Sports Illustrated ’s “Run to Daylight” story profiled amputees running a 10-mile race

But what about magazines that take a more serious, almost reverent, approach to entertaining subject matter, such as sports magazines? The editors of Sports Illustrated seem to have realized that more maimed soldiers are returning home than ever before, and the magazine has seized the opportunity to report on these soldiers’ struggles to return to civilian life. Both pro- and anti-war activists have had sympathy for U.S. troops from day one of the war, and when a magazine covers a soldier, it does not feel a need to justify his mission. Sports Illustrated published “Run to Daylight” in December 2005, which relates the individual stories of a group of Iraq war amputees running a 10-mile race. Like the coverage of a “war hero” amputee in Popular Mechanics, Sports Illustrated’s story reflects the torturous recovery process the amputees involved in the race had to go through and the alienation they felt when they return to the States. However, unlike Popular Mechanics, the sports magazine chose not to refer to the soldiers in the story as heroes, opting instead to emphasize their averageness as G.I. Joes and Janes.

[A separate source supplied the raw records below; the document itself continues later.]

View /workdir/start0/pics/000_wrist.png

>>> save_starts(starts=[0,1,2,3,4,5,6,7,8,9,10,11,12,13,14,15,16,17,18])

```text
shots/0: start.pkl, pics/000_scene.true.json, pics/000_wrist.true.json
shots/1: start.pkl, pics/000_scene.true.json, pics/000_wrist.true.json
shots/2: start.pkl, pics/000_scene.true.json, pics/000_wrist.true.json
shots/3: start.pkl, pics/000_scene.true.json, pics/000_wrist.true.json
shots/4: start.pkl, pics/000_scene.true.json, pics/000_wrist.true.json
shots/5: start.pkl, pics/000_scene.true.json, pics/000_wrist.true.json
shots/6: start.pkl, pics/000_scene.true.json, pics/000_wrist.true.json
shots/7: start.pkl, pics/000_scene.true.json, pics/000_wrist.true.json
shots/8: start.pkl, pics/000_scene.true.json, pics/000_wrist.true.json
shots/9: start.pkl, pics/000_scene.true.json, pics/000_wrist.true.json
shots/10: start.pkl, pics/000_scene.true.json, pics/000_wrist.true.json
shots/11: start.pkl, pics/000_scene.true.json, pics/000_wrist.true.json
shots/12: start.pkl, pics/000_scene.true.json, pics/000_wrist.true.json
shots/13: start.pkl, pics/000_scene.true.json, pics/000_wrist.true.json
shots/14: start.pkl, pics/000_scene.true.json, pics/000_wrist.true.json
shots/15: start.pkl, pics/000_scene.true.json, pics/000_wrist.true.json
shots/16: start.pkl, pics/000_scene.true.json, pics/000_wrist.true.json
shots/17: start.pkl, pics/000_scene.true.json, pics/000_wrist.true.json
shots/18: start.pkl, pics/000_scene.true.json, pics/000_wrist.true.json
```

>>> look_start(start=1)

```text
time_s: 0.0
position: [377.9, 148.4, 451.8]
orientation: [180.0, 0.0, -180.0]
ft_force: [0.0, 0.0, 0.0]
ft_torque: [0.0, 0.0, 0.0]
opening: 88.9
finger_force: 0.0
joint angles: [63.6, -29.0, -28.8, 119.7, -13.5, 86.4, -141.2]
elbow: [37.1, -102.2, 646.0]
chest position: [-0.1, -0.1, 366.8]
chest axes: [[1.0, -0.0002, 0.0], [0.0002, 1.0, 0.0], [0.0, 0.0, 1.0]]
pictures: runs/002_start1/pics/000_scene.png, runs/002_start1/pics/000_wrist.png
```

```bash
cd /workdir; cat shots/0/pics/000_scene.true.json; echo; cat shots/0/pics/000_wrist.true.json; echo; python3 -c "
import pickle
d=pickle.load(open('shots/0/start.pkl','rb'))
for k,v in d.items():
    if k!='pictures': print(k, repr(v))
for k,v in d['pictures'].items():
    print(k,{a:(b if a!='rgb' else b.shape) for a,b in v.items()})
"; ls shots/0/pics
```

“Run to Daylight” lets the soldiers tell their own stories of the war, but the article doesn’t draw any conclusions. SI may be, as its managing editor, Terry McDonell, put it, “the conscience of sport,” but that conscience does not extend into politics. Like J. Lo, non-news magazines avoid sticking their necks out, shying away from taking sides. They have used the war to sell magazines and have shaped the narrative in ways that best suit their own missions. But their coverage of this story also reflects the ambivalence Americans feel about the war—and reflects it as well as, if not better than, news magazines. Because they can leave aside reporting on carnage and policy, they can focus on reporting to us that the war, as it drags on, is eating away at the hopes of readers of news and non-news magazines alike who wanted to see its quick and easy resolution.